High-Oleic Canola Oil Eligible for Heart-Healthy Claim

Posted: 11/26/2018

On Nov. 19, 2018, the U.S. Food and Drug Administration (FDA) authorized a qualified health claim that consuming the monounsaturated fat oleic acid in edible oils, such as high-oleic canola oil, may reduce the risk of coronary heart disease. After reviewing available scientific evidence, the FDA now allows the use of the following two claims associating consumption of edible oils containing at least 70 percent of oleic acid per serving and reduced risk of heart disease:

“Supportive but not conclusive scientific evidence suggests that daily consumption of about 1½ tablespoons (20 grams) of oils containing high levels of oleic acid, when replaced for fats and oils higher in saturated fat, may reduce the risk of coronary heart disease. To achieve this possible benefit, oleic acid-containing oils should not increase the total number of calories you eat in a day. One serving of [x] oil provides [x] grams of oleic acid (which is [x] grams of monounsaturated fatty acid).”

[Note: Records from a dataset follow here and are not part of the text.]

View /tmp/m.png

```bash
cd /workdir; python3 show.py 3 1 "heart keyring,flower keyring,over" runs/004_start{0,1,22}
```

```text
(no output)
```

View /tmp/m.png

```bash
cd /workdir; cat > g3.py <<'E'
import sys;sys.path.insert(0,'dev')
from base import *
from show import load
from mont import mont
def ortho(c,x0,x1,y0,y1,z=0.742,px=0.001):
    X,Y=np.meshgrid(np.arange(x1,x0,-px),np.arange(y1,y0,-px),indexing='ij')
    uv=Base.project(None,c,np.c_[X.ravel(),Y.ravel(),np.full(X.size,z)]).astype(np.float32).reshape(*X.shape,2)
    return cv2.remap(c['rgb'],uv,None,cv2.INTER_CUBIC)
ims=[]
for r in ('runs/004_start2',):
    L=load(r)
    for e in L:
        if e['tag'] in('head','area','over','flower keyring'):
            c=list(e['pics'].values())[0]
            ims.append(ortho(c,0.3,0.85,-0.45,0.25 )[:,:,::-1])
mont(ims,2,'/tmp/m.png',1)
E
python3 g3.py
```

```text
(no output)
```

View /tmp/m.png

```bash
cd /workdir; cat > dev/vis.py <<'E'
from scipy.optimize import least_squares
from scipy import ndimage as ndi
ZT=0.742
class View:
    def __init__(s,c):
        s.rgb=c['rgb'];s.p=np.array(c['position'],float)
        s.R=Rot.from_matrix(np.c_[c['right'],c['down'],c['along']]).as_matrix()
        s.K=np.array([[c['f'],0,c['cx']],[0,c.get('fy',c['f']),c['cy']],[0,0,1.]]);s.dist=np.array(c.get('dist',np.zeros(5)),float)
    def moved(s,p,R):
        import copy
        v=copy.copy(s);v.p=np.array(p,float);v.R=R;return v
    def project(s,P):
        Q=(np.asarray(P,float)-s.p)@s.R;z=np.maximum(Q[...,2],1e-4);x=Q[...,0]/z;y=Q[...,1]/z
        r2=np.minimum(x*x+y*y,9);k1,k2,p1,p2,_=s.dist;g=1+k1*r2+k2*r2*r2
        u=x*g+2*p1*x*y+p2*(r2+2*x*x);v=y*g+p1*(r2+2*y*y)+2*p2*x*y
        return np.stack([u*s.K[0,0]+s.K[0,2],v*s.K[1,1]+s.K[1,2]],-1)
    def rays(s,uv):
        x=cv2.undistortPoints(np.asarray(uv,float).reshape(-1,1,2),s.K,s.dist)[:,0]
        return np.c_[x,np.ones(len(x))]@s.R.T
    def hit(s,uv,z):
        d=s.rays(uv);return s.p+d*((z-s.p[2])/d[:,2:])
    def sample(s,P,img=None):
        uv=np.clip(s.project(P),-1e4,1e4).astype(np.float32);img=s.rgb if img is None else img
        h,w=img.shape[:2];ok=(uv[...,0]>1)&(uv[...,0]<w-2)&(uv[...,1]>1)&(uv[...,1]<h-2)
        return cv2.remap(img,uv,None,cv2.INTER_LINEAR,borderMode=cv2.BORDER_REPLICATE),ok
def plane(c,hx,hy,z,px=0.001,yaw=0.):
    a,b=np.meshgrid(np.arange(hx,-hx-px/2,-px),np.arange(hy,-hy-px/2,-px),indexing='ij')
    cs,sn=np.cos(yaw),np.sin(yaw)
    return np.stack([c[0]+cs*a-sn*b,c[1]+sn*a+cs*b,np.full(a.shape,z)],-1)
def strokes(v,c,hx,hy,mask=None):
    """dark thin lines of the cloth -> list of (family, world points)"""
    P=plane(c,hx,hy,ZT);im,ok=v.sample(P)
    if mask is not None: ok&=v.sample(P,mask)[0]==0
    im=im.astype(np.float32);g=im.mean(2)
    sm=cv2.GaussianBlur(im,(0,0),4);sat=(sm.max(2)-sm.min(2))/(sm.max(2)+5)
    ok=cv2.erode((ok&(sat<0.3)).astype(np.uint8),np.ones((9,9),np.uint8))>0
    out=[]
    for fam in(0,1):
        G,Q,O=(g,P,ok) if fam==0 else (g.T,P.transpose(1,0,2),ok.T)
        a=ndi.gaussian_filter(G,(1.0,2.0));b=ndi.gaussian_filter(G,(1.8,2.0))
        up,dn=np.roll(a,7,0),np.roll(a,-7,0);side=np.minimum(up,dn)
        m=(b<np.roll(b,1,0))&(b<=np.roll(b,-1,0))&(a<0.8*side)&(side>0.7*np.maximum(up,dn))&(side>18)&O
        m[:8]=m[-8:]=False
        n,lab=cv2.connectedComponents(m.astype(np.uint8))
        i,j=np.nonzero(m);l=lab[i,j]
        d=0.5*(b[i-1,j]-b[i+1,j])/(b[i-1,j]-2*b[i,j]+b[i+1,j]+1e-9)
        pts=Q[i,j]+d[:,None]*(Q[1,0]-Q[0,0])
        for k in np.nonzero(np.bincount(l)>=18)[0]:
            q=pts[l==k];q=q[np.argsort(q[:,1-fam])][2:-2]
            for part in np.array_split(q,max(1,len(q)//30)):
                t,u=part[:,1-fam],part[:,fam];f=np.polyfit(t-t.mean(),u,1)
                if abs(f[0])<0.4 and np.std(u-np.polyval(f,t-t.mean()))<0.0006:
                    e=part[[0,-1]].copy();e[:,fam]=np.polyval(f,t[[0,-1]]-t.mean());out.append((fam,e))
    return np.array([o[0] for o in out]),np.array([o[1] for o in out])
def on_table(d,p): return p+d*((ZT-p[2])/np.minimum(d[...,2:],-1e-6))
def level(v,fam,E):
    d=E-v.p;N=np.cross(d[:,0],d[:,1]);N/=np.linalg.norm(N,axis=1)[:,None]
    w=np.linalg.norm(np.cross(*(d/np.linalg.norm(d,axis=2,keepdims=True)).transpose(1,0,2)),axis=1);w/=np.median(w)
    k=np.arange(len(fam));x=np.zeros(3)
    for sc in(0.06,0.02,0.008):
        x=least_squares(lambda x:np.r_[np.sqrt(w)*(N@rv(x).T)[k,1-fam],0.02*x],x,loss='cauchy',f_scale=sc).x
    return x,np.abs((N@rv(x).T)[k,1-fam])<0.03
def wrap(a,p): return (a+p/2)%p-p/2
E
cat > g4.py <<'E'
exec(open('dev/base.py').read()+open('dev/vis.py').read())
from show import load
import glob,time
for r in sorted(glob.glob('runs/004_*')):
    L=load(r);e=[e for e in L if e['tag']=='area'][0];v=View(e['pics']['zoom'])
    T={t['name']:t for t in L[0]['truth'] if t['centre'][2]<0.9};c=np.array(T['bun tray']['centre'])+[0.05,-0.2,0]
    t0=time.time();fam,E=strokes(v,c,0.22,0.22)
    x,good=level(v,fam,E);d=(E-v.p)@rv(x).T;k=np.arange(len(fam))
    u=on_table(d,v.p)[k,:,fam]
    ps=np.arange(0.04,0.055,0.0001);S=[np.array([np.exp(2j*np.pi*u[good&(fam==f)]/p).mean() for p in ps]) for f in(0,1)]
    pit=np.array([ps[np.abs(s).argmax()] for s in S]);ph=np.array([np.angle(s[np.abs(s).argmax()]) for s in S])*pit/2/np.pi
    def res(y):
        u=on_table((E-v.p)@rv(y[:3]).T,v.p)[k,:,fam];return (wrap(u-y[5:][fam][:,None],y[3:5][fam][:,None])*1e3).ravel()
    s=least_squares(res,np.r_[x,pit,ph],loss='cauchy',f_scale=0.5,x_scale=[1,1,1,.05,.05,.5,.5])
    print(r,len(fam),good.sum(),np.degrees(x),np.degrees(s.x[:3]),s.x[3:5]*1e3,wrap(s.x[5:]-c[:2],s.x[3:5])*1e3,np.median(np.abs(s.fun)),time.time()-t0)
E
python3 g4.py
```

“Supportive but not conclusive scientific evidence suggests that daily consumption of about 1½ tablespoons (20 grams) of oils containing high levels of oleic acid, may reduce the risk of coronary heart disease. To achieve this possible benefit, oleic acid-containing oils should replace fats and oils higher in saturated fat and not increase the total number of calories you eat in a day. One serving of [x] oil provides [x] grams of oleic acid (which is [x] grams of monounsaturated fatty acid.”

High-oleic canola oil is currently used mainly in commercial food service operations and food manufacturing due to its higher heat tolerance, greater stability and longer shelf life than regular canola oil.